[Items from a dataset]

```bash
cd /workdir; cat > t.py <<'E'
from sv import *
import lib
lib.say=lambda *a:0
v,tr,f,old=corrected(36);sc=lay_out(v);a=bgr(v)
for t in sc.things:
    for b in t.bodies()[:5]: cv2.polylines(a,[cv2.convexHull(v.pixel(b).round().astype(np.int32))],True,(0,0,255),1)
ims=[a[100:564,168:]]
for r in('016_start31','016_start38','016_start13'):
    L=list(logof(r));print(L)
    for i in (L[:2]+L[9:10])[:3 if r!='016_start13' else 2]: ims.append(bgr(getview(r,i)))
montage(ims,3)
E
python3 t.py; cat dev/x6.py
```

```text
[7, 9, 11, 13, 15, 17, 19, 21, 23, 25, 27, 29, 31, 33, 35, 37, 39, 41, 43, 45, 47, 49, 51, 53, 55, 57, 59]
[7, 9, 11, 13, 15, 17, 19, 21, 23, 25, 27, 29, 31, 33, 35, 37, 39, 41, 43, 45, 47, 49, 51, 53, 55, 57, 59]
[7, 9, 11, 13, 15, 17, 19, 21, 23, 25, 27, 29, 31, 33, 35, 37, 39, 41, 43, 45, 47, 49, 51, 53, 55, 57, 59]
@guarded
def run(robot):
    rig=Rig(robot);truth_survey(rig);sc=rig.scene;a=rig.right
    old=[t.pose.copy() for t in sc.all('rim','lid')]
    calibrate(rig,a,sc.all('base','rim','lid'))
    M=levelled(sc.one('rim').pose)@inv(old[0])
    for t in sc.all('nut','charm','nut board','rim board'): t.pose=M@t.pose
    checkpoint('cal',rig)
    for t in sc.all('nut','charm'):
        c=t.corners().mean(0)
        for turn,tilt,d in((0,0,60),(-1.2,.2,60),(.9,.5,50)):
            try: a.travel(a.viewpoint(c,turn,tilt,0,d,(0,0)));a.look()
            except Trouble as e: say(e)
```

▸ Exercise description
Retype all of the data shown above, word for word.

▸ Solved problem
```bash
cd /workdir; cat > t.py <<'E'
from sv import *
import lib
lib.say=lambda *a:0
v,tr,f,old=corrected(36);sc=lay_out(v);a=bgr(v)
for t in sc.things:
    for b in t.bodies()[:5]: cv2.polylines(a,[cv2.convexHull(v.pixel(b).round().astype(np.int32))],True,(0,0,255),1)
ims=[a[100:564,168:]]
for r in('016_start31','016_start38','016_start13'):
    L=list(logof(r));print(L)
    for i in (L[:2]+L[9:10])[:3 if r!='016_start13' else 2]: ims.append(bgr(getview(r,i)))
montage(ims,3)
E
python3 t.py; cat dev/x6.py
```

```text
[7, 9, 11, 13, 15, 17, 19, 21, 23, 25, 27, 29, 31, 33, 35, 37, 39, 41, 43, 45, 47, 49, 51, 53, 55, 57, 59]
[7, 9, 11, 13, 15, 17, 19, 21, 23, 25, 27, 29, 31, 33, 35, 37, 39, 41, 43, 45, 47, 49, 51, 53, 55, 57, 59]
[7, 9, 11, 13, 15, 17, 19, 21, 23, 25, 27, 29, 31, 33, 35, 37, 39, 41, 43, 45, 47, 49, 51, 53, 55, 57, 59]
@guarded
def run(robot):
    rig=Rig(robot);truth_survey(rig);sc=rig.scene;a=rig.right
    old=[t.pose.copy() for t in sc.all('rim','lid')]
    calibrate(rig,a,sc.all('base','rim','lid'))
    M=levelled(sc.one('rim').pose)@inv(old[0])
    for t in sc.all('nut','charm','nut board','rim board'): t.pose=M@t.pose
    checkpoint('cal',rig)
    for t in sc.all('nut','charm'):
        c=t.corners().mean(0)
        for turn,tilt,d in((0,0,60),(-1.2,.2,60),(.9,.5,50)):
            try: a.travel(a.viewpoint(c,turn,tilt,0,d,(0,0)));a.look()
            except Trouble as e: say(e)
```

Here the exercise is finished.